O transtorno que promove o desejo intenso de comer, mesmo após o indivíduo sentir-se saciado, se caracteriza como um problema psicológico que também influencia negativamente na saúde

Comer um alimento saboroso leva a uma momentânea e boa sensação de bem-estar. Há quem já tenha comido até ‘passar mal’ para que o sentimento de prazer que a comida proporciona demorasse mais a acabar, mesmo depois de não estar mais com fome. Mas apenas isso não é o suficiente para caracterizar um transtorno alimentar.

Segundo a psicóloga Patricia Dotta os transtornos são caracterizados por uma perturbação persistente ou no comportamento relacionado à alimentação que resulta no consumo alterado de alimentos e que compromete significativamente a saúde física ou o funcionamento psicossocial. “São descritos critérios para diagnóstico dos transtornos alimentares, existem vários. Por exemplo, o alimentar restritivo, evitativo, anorexia e bulimia nervosa, e o transtorno de compulsão alimentar”, cita.

A compulsão alimentar, de acordo com a profissional, pode ser caracterizada com episódios recorrentes de consumo dos alimentos em um período determinado de duas horas, por exemplo, de uma quantidade de definitivamente maior do que a maioria das pessoas consumiria no mesmo período sob circunstâncias semelhantes. O objetivo é aliviar ansiedade, estresse e preocupações do dia. “O segundo ponto é a sensação de falta de controle sobre a ingestão. Um sentimento de não conseguir parar de comer. Esses episódios estão associados a três ou mais aspectos, como comer mais rapidamente do normal, até se sentir desconfortavelmente cheio, em grandes quantidades de alimentos na ausência da sensação física de fome, se alimentar sozinho por vergonha do que está comendo e sentir-se desgostoso de si mesmo, deprimido ou muito ocupado”, destaca.

Patricia pontua que o impulso por comer preenche algo interno, que é considerado um problema quando ele segue os determinados critérios do Manual Diagnóstico e Estatístico de Transtornos Mentais. “Existe um sofrimento muito significativo decorrente da compulsão alimentar e normalmente ela tem níveis de gravidades que vão se basear na frequência dos episódios. Um nível leve seria de um a três por semana, moderado de quatro a sete, grave de oito a 13, e o mais extremo de 14 ou mais”, explica.

A psicóloga analisa que muitas vezes o compulsivo come por motivos externos. “Uma coisa interessante que a gente pode fazer é poder pensar ‘isso que estou sentindo é fome ou ansiedade?”, recomenda. Além disso, ela aconselha a prestar atenção no que se está comendo. “Muitas vezes a pessoa come e está mexendo no celular ou assistindo televisão.

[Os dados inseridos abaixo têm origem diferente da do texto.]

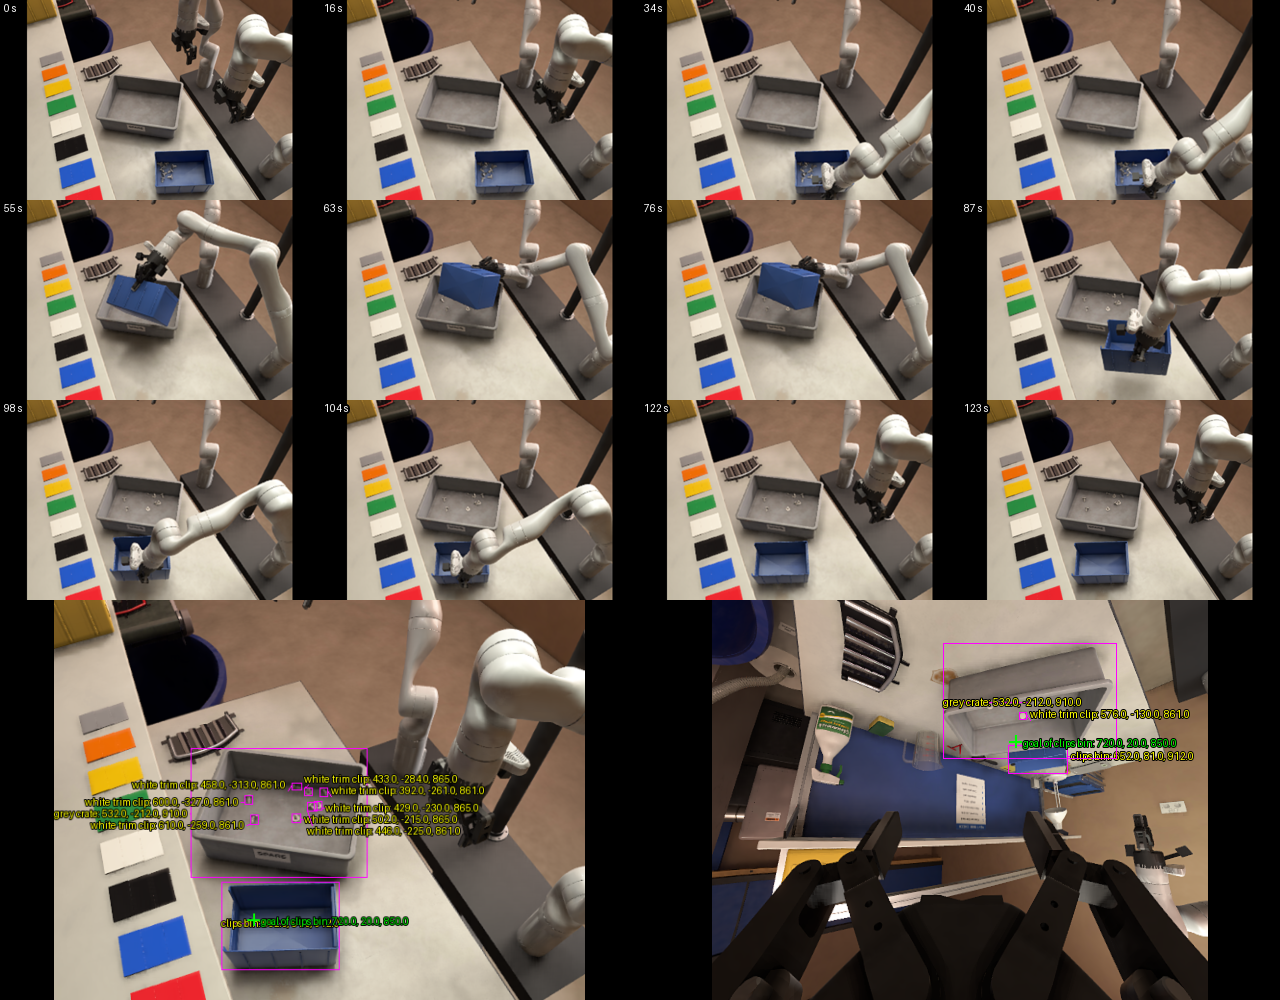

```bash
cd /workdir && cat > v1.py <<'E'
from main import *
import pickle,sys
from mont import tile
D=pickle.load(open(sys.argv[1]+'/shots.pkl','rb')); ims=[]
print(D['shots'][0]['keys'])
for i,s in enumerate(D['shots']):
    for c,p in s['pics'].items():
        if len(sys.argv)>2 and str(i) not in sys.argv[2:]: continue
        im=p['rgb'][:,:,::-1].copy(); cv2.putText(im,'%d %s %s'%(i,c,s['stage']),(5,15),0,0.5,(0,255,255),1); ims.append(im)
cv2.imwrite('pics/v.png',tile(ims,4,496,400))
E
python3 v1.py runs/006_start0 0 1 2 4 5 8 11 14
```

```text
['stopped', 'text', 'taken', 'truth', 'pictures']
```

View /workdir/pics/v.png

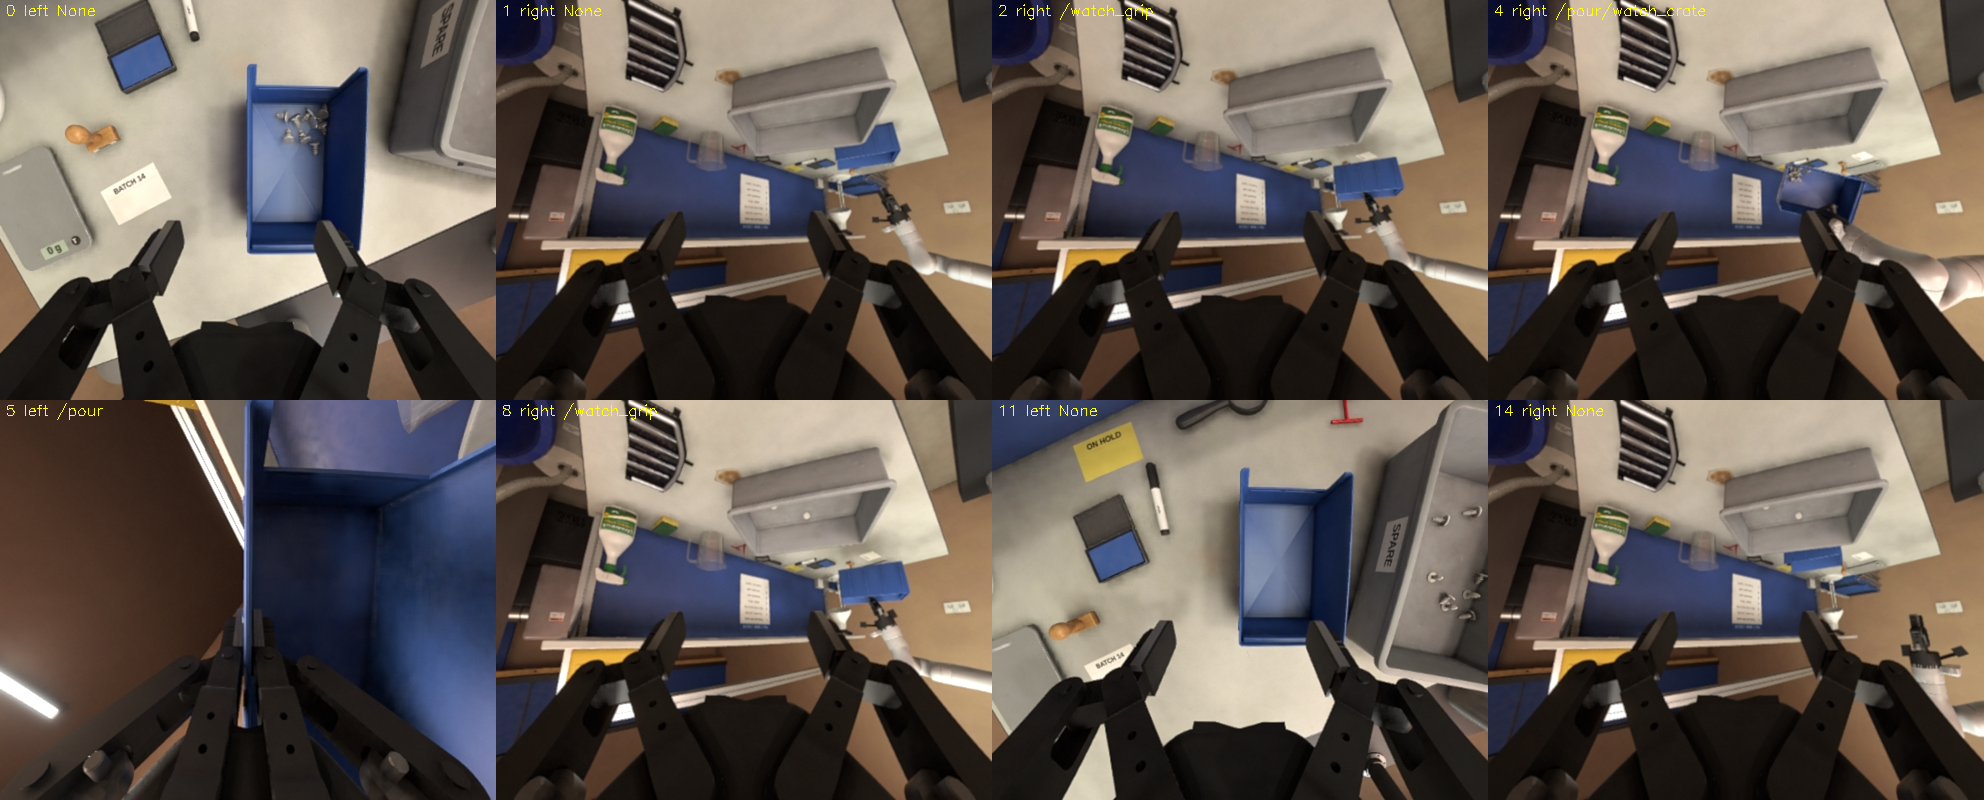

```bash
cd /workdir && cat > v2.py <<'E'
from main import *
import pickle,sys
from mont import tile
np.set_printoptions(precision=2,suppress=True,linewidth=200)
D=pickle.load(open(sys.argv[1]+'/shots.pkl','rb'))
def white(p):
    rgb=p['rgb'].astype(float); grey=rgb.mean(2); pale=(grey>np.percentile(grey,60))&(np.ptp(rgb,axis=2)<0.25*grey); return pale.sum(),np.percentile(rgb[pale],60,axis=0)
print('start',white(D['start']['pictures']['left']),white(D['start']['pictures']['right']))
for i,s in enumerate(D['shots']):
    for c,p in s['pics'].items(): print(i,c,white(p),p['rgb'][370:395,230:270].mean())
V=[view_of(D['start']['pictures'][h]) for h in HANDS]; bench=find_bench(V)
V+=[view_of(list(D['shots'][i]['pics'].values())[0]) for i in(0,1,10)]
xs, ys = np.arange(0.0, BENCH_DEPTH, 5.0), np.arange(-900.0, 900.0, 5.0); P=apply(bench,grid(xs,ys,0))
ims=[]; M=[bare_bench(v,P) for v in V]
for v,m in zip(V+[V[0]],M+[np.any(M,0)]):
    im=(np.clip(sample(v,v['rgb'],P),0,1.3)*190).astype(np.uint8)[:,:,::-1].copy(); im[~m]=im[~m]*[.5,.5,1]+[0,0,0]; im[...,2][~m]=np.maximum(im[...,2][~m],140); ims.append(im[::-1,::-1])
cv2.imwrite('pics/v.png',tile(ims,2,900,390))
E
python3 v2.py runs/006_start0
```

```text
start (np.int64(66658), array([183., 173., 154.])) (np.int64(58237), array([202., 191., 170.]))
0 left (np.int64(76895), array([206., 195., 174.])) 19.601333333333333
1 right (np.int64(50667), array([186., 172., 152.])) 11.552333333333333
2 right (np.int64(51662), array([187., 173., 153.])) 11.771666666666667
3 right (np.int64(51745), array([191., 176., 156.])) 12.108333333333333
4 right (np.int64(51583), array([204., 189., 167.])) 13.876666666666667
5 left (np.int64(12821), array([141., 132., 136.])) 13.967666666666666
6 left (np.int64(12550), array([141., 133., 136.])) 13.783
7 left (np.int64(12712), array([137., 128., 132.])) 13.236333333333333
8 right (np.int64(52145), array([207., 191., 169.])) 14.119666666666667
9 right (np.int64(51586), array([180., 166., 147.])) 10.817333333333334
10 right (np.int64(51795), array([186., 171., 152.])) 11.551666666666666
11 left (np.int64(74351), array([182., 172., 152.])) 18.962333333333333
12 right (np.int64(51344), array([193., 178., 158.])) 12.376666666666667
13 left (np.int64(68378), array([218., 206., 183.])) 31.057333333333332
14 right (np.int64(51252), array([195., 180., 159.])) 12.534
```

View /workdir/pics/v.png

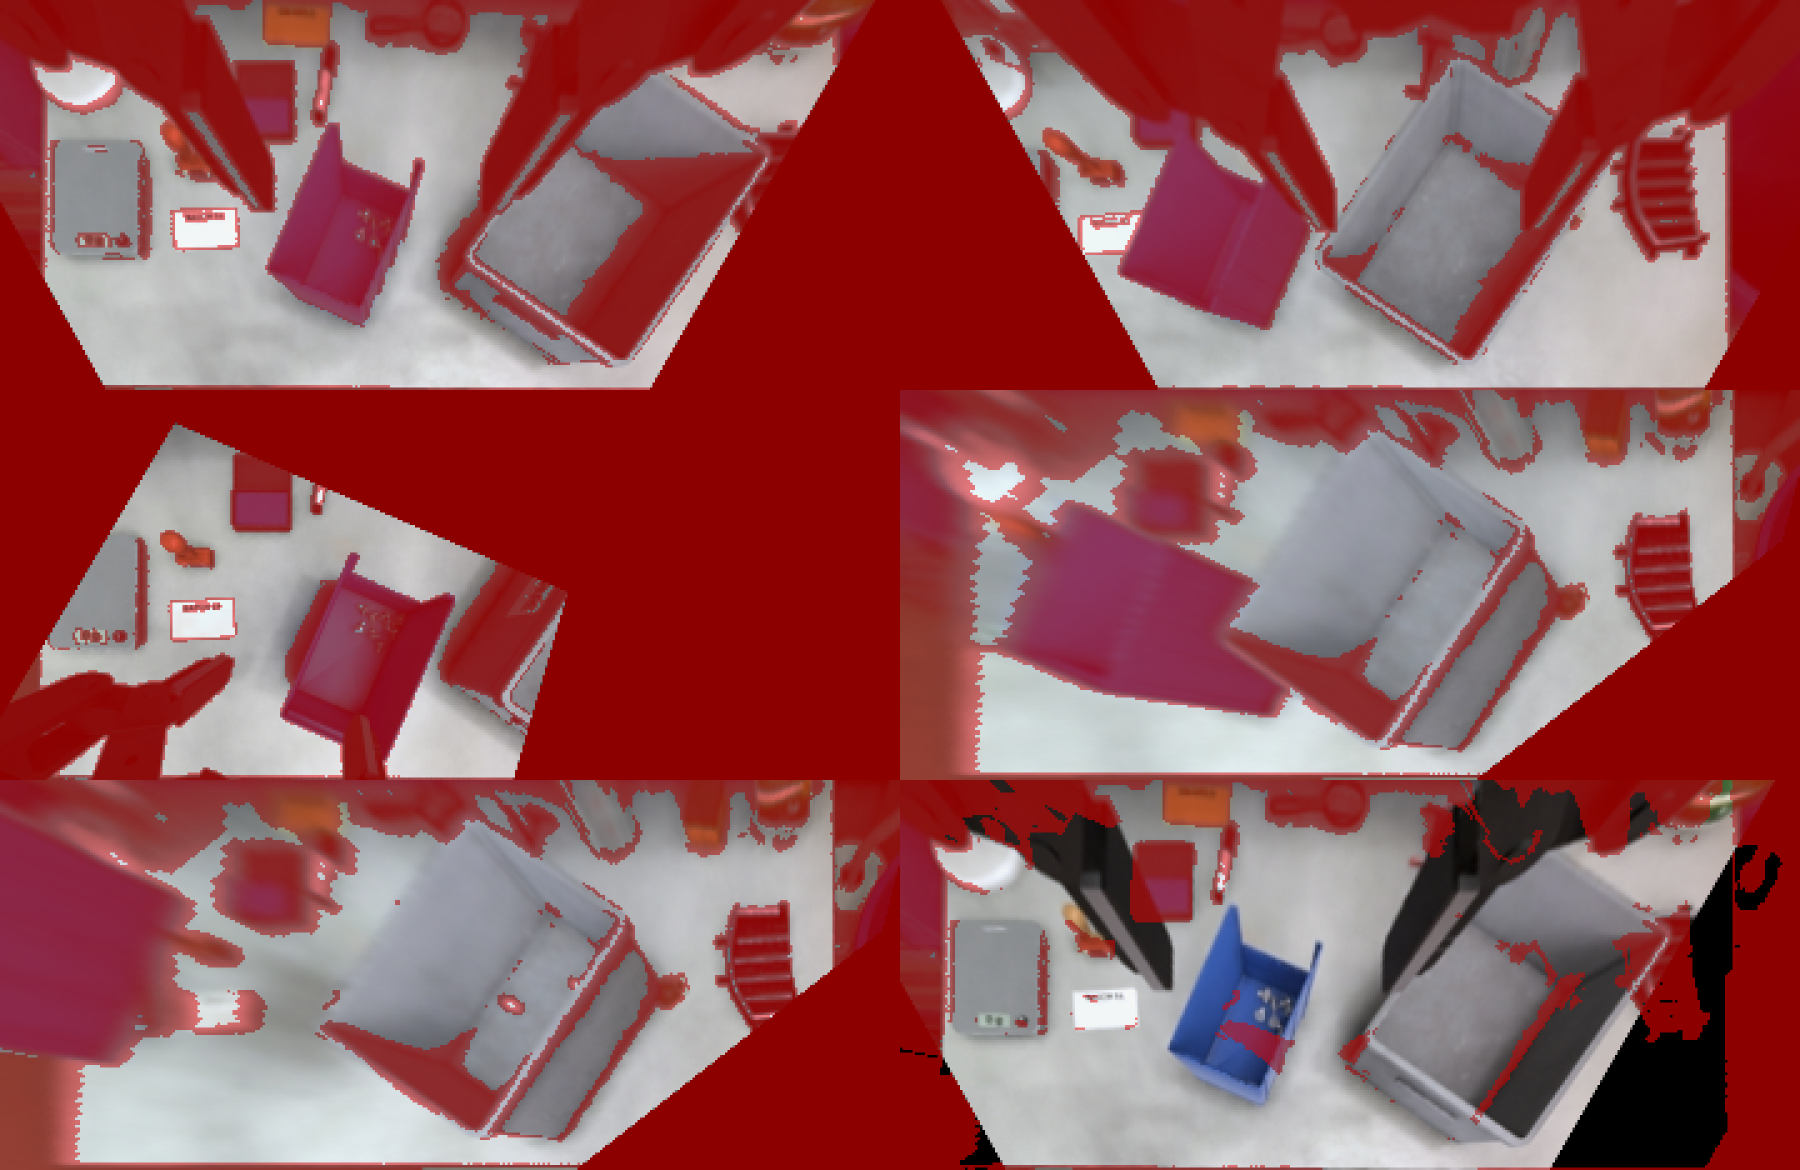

Não tem aquele momento de poder parar, mastigar, se desligar e ter essa relação com a comida. Também tem a ver com uma questão neurológica, o cérebro precisa entender a quantidade que está comendo”, realça.

Apesar de buscar o autocontrole, em casos graves é necessário procurar ajuda para um profissional avaliar se há um transtorno. “Psicólogo ou psiquiatra vão orientar essa questão através de uma medicação, principalmente para o controle dos sintomas de ansiedade, depressão e de estresse. Então, aos poucos, a compulsão tende a cessar”, sugestiona Patricia.

A nutricionista Franciele Valduga recomenda, primeiramente, que se identifique quais são os conflitos que levam a pessoa a apresentar os episódios, que em sua maioria, são psicológicos ou de fundo emocional. “Contudo, dar atenção à saúde intestinal pode ser um grande aliado, pois é no intestino que muitos hormônios são sintetizados, inclusive os que geram sensação de felicidade ou bom humor, como, por exemplo, a serotonina: consumo adequado de água, de fibras (frutas, vegetais e sementes). Também é interessante regular ou aumentar o consumo de polifenóis, encontrados no chocolate amargo, frutas vermelhas e roxas, suco de uva 100% integral, chá verde e outros”, indica.

A profissional pontua também que comer demais pode fazer mal para o organismo. “Quando ingerimos alimentos em demasia do que nossas necessidades diárias, pode ocorrer o aumento de peso e o aparecimento de doenças metabólicas: resistência insulínica, diabetes, hipertensão, problemas cardíacos, distúrbios hormonais, entre muitos outros”, conclui.

Tratamento

Segundo o Ministério da Saúde, o tratamento do transtorno de compulsão alimentar, quando assim se configura, envolve o acompanhamento com psicólogo, psiquiatra e nutricionista. O primeiro passo é avaliar critérios diagnósticos, investigar a possibilidade de transtornos associados e compreender a complexidade da temática. Também é importante o apoio da rede familiar e uma abordagem sem estigmas para entender melhor o que se passa com essa pessoa e, assim, direcionar adequadamente o tratamento.